In the years studied, the NAMCS recorded 72,671 visits to 3128 providers, representing nearly 2.3 billion patient visits total. Of these, 53.1% were made by patients with at least one study condition. Tobacco users were more likely to have Medicaid or no insurance than were patients with the other study conditions.

The key findings of the study are that smokers were much less likely to receive medications or behavioral treatment than were those with the other conditions. The proportion of visits for hypertension that resulted in a prescription was 57.4%; for diabetes, 46.2%; for hyperlipidemia, 47.1%; for asthma, 42.4%; for depression, 53.3%; and for tobacco use, 4.4% (P < .001). In a logistic regression model controlling for age, gender, race, ethnicity, expected source of payment, new or established patient, physician specialty, and provision of counseling, the odds of receiving a prescription for medication for the comparator conditions, relative to tobacco use, were: hypertension, 32.8; diabetes, 20.9; hyperlipidemia, 16.5; asthma, 22.1; and depression, 24.0. All P values were highly significant. In other words, the odds of a diabetic patient receiving a prescription for diabetes were 20.9 times greater than the odds of a smoker receiving pharmacotherapy for that condition.

For behavioral interventions, the odds of receiving counseling for the comparative conditions, relative to tobacco use, were: hypertension, 1.20; diabetes, 1.45; hyperlipidemia, 1.53; and asthma, 0.28. Again, all P values were significant. This time, patients with asthma were less likely to receive counseling than were smokers; patients with the other conditions were more likely to receive counseling than were smokers.

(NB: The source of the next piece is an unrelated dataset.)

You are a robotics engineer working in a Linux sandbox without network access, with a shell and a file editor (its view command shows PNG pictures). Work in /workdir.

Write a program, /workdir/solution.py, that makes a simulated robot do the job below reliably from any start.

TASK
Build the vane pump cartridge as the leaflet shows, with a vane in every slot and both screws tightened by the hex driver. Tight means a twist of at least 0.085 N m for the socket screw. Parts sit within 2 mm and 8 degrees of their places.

The study results are rather sobering. Nearly a half-century after the 1964 release of the landmark Surgeon General’s report on smoking, the approval by the FDA of 7 medications for tobacco dependence treatment, and innumerable reports in the scientific and lay press, tobacco use remains grossly undertreated by US physicians. This doubtless reflects a variety of factors, including lack of training in tobacco dependence treatment, concerns about time and reimbursement, and discomfort with the office-based treatment of addictions and behavioral disorders. Each one of these concerns can be addressed, however, and some medical schools and residency programs are starting to do so. The Table below suggests how this study might inform clinical practice.

Tips for treating tobacco use disorder

• Ask the patient about tobacco use at every office visit5
• Encourage patients who smoke to quit
• Reinforce that quitting will lead to a longer life and help prevent tobacco-related diseases
• Explain that there are many FDA-approved safe, effective medications to assist in quitting
• Let patients know that free counseling in the form of state-sponsored quitlines is available
• Make greater use of evidence-based treatments, such as nicotine replacement, varenicline, bupropion, and quitlines

These suggestions will lead to a healthier, more productive society, and continue to mitigate the profound clinical and economic costs of smoking.

 

Disclosures:

Dr Bernstein is Professor of Emergency Medicine and Vice Chair, Academic Affairs, Yale School of Medicine, New Haven, Conn. He reports no conflicts of interest concerning the subject matter of this article.

References:

1. Fiore MC, Jaén CR, Baker TB, et al. Treating Tobacco Use and Dependence: 2008 Update. Quick Reference Guide for Clinicians. Rockville, MD: US Department of Health and Human Services, Public Health Service. April 2009.
2. Centers for Disease Control and Prevention. Smoking & Tobacco Use. 2004 Surgeon General's Report-The health consequences of smoking: a report of the Surgeon General. Atlanta: Centers for Disease Control and Prevention; 2004.
3. Steinberg MB, Schmelzer AC, Richardson DL, Foulds J. The case for treating tobacco dependence as a chronic disease. Ann Intern Med. 2008;148:554-556.
4. Bernstein SL, Yu S, Post LA, et al. Undertreatment of tobacco use relative to other chronic conditions. Am J Public Health. 2013;103:e59-e65.
5. Schroeder SA. What to do with a patient who smokes. JAMA. 2005;294:482-487.